In un’altra circostanza, si assuma che un prestatore di servizio tedesco si rechi presso lo stabilimento di un’impresa residente a Torino, ove effettua “prestazioni di pulizia e vigilanza”, senza possedere una stabile organizzazione in Italia.
Anche in questo caso, l’articolo 25, comma 2, D.P.R. 600/1973 prevede l’applicazione di una ritenuta a titolo d’imposta nella misura del 30%, anche per le prestazioni effettuate nell’esercizio d’imprese.
Tuttavia, l’articolo 14 della convenzione internazionale contro le doppie imposizioni sui redditi stipulata tra l’Italia e la Germania, rubricato “professioni indipendenti”, prevede che “i redditi che un residente di uno Stato ritrae dall’esercizio di una libera professione o da altre attività di carattere indipendente sono imponibili soltanto in detto Stato, a meno che detto residente non disponga abitualmente nell’altro Stato contraente di una base fissa per l’esercizio delle sue attività. Se egli dispone di tale base fissa, i redditi sono imponibili nell’altro Stato, ma soltanto nella misura in cui sono imputabili a detta base fissa”.

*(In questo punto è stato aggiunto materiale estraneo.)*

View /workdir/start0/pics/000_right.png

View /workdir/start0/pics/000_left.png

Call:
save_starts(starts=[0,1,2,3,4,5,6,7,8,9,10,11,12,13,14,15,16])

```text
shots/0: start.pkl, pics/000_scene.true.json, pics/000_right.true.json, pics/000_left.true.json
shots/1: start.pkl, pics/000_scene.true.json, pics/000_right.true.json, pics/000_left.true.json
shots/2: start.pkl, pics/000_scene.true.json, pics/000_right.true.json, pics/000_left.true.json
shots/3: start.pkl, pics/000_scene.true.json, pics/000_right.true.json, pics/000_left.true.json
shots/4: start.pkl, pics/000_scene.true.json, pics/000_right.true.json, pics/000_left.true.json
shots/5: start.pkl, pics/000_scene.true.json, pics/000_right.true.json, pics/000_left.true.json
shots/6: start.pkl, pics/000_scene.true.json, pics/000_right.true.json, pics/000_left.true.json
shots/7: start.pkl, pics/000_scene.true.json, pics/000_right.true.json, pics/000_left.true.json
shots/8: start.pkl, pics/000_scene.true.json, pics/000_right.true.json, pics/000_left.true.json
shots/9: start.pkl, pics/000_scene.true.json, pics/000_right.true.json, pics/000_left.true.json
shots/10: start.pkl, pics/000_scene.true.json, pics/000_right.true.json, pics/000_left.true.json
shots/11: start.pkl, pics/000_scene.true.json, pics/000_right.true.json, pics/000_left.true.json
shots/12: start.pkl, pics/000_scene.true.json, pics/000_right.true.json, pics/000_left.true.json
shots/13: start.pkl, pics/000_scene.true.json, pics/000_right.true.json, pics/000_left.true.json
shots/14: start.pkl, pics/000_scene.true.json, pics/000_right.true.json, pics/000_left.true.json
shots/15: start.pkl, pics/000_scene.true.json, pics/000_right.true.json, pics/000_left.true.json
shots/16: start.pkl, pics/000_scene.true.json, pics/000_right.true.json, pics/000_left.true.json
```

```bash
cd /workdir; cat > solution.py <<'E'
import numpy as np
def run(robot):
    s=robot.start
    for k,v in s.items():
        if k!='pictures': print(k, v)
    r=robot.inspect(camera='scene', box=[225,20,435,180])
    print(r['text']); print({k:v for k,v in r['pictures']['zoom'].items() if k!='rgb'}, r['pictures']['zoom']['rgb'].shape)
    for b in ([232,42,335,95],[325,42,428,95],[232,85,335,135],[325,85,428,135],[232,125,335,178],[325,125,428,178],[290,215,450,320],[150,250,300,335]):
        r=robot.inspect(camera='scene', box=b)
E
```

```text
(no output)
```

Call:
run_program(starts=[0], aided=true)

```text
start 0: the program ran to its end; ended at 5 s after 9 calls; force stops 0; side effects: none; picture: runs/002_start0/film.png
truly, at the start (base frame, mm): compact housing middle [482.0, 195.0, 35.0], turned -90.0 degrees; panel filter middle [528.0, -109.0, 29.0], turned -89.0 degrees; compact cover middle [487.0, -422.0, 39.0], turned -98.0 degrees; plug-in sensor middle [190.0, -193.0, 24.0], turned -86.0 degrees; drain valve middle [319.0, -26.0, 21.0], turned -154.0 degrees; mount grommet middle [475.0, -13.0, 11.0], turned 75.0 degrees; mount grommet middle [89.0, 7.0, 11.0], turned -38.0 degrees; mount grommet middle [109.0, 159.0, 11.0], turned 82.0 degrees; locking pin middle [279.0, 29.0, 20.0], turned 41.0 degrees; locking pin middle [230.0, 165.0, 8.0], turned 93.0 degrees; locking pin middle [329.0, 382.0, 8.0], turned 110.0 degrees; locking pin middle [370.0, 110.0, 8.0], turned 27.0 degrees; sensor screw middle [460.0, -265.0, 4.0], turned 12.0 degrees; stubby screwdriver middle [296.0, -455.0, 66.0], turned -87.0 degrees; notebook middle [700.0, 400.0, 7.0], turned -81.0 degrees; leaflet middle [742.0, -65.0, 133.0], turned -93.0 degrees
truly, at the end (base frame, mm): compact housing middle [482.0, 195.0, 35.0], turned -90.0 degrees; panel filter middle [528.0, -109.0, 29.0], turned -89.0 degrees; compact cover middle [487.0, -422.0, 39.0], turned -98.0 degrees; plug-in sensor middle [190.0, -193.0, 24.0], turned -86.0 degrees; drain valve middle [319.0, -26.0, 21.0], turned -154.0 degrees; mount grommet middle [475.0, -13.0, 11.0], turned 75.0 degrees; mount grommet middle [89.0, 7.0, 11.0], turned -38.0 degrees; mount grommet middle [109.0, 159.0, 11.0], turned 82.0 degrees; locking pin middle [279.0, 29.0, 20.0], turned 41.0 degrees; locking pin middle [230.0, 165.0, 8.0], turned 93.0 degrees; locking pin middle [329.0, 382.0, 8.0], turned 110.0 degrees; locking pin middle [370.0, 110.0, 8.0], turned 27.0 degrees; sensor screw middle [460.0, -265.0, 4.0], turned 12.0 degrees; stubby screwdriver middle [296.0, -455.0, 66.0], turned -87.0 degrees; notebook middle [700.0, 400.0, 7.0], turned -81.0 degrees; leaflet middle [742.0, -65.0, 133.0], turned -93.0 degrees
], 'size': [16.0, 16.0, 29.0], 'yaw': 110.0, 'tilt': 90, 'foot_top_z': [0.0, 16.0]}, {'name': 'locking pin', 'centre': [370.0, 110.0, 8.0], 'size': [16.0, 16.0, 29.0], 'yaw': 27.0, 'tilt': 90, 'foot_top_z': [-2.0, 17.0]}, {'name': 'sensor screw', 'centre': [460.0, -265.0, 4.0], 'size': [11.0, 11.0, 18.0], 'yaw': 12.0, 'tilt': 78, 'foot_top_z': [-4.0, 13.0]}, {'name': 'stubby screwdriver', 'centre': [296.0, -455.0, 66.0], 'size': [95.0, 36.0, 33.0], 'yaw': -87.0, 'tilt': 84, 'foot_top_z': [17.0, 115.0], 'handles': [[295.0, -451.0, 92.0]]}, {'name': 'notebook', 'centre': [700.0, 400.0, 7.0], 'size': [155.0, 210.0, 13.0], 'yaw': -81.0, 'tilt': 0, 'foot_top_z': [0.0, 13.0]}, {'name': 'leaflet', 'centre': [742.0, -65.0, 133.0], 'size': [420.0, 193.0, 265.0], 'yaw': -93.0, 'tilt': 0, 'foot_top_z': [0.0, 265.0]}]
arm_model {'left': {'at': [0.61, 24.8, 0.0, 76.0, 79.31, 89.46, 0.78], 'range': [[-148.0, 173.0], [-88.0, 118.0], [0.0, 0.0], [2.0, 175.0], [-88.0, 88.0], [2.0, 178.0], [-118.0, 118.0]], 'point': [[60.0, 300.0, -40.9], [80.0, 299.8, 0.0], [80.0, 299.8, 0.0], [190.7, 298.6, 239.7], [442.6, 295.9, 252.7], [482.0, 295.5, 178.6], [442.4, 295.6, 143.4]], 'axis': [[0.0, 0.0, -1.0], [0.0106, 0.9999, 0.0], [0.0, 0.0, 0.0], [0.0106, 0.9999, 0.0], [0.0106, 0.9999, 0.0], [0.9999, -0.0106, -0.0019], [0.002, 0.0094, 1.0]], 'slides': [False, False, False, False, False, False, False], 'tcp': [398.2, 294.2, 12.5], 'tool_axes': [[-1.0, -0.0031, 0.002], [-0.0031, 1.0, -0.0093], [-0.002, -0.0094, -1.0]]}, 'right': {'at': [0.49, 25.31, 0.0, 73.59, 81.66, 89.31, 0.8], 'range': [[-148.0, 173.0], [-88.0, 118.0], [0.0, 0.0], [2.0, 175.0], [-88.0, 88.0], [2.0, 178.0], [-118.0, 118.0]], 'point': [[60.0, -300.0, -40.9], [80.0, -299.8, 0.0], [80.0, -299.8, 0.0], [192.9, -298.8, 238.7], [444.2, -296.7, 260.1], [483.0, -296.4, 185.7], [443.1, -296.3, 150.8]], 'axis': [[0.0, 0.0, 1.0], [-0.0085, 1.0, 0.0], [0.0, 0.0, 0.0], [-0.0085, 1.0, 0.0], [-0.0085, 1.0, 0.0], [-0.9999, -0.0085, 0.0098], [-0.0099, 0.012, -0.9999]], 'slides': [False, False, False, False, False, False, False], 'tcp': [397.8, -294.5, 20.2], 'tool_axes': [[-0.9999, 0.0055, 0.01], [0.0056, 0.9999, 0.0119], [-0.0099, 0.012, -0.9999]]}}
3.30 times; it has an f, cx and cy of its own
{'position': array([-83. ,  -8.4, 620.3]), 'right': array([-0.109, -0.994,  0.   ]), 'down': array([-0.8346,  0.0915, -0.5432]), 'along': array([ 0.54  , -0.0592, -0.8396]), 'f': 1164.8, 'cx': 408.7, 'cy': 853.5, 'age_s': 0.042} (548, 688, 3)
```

Sul punto occorre tenere conto che, per applicare direttamente il trattamento previsto dalla convenzione internazionale contro le doppie imposizioni sui redditi, il sostituto d’imposta italiano che corrisponde i compensi, prima di effettuare il pagamento, deve procurarsi un preciso set documentale di seguito analiticamente illustrato:
- dichiarazione rilasciata dal beneficiario effettivo dei redditi, dalla quale deve risultare il luogo di effettuazione della prestazione (Italia o estero); in caso contrario scatta la presunzione di territorialità sul territorio italiano;
- certificazione rilasciata da parte dell’ufficio delle imposte estero ubicato nel luogo di residenza del prestatore del servizio (società o persona fisica), dalla quale risulti che il percettore delle somme è un soggetto fiscalmente tassato nello Stato estero, ove presenta le relative dichiarazioni dei redditi;
- attestazione relativa all’inesistenza di una stabile organizzazione sul territorio dello Stato italiano.